ぜんち共済社長に聞く、東京海上日動と組んで叶った「障がい者向け保険」の夢

東京海上日動と組んで
障がい者向け保険を開発

――ぜんち共済は2018年から東京海上日動火災保険と組んでいます。少短業者と損害保険会社はもともとビジネス上のつながりがあり近い存在でしたが、商品を共同で開発することはあまり例がありません。

 弊社のお客さまである知的障がいや発達障がいのある人と、そのご家族にとっての不安は、個人賠償の補償額でした。少短の規制では、損害保険商品における保険金の上限額は1000万円に設定されています。障がいのある人のご家族からは、「補償額はこれで足りるの? もし、電車を止めてしまったら……」という不安の声が上がっていました。

 そこで、株主のあいおいニッセイ同和損害保険に相談し、後に東京海上日動に相談しました。結果的に、弊社の「ぜんちのあんしん保険」に上乗せする形で、個人賠償責任保険については東京海上日動が引き受ける形で商品を提供できるようになりました。当社は東京海上日動の代理店という立ち位置になります。

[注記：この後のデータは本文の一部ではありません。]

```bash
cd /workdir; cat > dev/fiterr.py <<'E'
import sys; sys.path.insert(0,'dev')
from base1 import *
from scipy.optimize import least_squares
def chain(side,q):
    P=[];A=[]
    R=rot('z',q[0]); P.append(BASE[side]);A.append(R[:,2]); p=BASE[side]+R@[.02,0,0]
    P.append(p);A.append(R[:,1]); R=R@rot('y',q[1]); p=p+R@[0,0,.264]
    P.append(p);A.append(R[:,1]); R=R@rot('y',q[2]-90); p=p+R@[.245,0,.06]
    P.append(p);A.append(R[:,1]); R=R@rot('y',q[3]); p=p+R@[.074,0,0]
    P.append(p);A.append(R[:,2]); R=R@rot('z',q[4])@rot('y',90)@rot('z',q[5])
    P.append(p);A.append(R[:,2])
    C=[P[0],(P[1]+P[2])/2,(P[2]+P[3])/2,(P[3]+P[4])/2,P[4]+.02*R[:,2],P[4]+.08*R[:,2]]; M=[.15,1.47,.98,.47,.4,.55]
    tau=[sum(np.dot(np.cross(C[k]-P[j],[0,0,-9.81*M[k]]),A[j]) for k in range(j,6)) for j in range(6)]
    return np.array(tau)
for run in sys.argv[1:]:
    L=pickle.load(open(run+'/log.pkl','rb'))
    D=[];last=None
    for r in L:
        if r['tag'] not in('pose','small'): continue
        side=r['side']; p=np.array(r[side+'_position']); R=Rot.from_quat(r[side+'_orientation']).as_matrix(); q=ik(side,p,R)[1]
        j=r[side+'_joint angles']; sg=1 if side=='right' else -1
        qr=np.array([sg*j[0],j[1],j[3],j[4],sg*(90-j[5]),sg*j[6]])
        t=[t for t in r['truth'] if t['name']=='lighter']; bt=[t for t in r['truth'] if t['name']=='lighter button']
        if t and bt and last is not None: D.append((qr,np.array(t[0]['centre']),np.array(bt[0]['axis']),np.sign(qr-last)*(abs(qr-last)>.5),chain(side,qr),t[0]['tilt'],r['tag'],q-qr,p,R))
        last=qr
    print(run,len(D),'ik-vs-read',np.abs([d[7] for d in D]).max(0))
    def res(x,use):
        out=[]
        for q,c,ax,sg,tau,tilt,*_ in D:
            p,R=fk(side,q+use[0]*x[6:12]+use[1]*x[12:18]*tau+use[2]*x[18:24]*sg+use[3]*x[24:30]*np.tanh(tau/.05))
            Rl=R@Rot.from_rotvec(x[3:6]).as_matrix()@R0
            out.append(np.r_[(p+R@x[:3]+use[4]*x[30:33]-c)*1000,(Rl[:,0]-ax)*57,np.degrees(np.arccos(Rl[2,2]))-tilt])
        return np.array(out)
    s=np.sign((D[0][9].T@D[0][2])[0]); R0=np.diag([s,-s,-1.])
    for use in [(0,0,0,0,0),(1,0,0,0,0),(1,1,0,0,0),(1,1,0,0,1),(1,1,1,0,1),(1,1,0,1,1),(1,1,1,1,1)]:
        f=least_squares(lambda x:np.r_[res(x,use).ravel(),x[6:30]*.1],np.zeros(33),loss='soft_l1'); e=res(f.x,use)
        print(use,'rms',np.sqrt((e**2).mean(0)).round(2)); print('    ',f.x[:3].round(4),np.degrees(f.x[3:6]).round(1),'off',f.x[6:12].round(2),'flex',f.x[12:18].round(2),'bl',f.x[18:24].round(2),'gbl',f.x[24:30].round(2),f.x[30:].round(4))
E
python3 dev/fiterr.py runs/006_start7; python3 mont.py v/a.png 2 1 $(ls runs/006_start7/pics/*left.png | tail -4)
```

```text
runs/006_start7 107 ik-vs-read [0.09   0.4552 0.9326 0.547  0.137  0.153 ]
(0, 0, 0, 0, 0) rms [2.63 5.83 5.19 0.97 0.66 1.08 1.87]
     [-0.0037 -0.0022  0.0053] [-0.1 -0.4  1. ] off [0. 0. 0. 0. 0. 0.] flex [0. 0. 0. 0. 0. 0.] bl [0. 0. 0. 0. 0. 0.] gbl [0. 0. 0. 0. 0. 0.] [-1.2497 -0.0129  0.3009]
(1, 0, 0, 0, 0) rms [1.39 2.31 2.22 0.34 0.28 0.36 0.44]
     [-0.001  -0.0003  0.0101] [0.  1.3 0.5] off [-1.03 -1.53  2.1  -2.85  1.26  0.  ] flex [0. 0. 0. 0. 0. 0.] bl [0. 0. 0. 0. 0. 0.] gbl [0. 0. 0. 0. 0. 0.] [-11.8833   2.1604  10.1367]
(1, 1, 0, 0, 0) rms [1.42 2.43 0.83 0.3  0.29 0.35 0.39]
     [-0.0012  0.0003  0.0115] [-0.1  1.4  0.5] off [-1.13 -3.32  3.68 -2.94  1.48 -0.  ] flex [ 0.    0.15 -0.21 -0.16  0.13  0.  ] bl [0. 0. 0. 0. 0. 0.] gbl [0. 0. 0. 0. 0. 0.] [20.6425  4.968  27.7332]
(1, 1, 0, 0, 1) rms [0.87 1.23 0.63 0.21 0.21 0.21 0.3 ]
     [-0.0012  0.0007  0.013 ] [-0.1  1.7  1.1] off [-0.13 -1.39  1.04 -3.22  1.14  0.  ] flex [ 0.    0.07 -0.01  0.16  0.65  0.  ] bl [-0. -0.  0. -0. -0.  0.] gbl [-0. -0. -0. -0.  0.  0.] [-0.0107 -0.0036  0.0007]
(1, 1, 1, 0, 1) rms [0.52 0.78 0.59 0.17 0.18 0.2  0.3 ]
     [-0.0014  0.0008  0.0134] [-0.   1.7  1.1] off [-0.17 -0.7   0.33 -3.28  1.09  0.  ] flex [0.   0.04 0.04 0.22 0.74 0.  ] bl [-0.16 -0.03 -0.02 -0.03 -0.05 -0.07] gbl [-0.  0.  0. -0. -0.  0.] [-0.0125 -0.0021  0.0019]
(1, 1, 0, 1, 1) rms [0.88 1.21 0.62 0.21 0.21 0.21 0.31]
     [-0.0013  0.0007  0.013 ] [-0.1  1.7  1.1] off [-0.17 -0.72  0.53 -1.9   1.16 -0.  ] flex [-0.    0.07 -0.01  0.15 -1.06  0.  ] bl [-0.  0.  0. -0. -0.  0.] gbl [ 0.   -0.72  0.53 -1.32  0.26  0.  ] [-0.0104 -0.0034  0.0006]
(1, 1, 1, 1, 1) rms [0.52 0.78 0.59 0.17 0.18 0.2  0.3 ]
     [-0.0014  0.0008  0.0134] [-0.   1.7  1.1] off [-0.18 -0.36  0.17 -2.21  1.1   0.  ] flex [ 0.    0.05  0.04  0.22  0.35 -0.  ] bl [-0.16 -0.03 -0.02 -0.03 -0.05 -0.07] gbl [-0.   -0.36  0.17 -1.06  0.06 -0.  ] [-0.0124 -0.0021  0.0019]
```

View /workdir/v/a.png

ぜんち共済榎本重秋社長えのもと・しげあき/1965年生まれ。89年AIU保険入社。同社上野支店勤務時に知的障害者補償制度の担当になる。2000年チューリッヒ保険に転職。そのときに知的障害者親の会からの要請を受け、「全国知的障害者共済会」の設立に携わる。06年ぜんち共済設立。08年少額短期保険登録。10年日本少額短期保険協会会長。14年精神障害者等雇用優良企業認証事業委員。17年中小企業家同友会全国協議会 障害者問題委員会副委員長、2019年神奈川県中小企業家同友会副代表理事等を歴任 Photo by Yoshihisa Wada

――大手損保とはもともと関係があったのでしょうか。

 あいおいとは(少短になる前の)共済時代からのお付き合いです。私たちは障がい者の施設で起こる事故にも対応しているのですが、あいおいは施設賠償責任保険の良い商品を持っていましたので、当社はあいおいの代理店になっていました。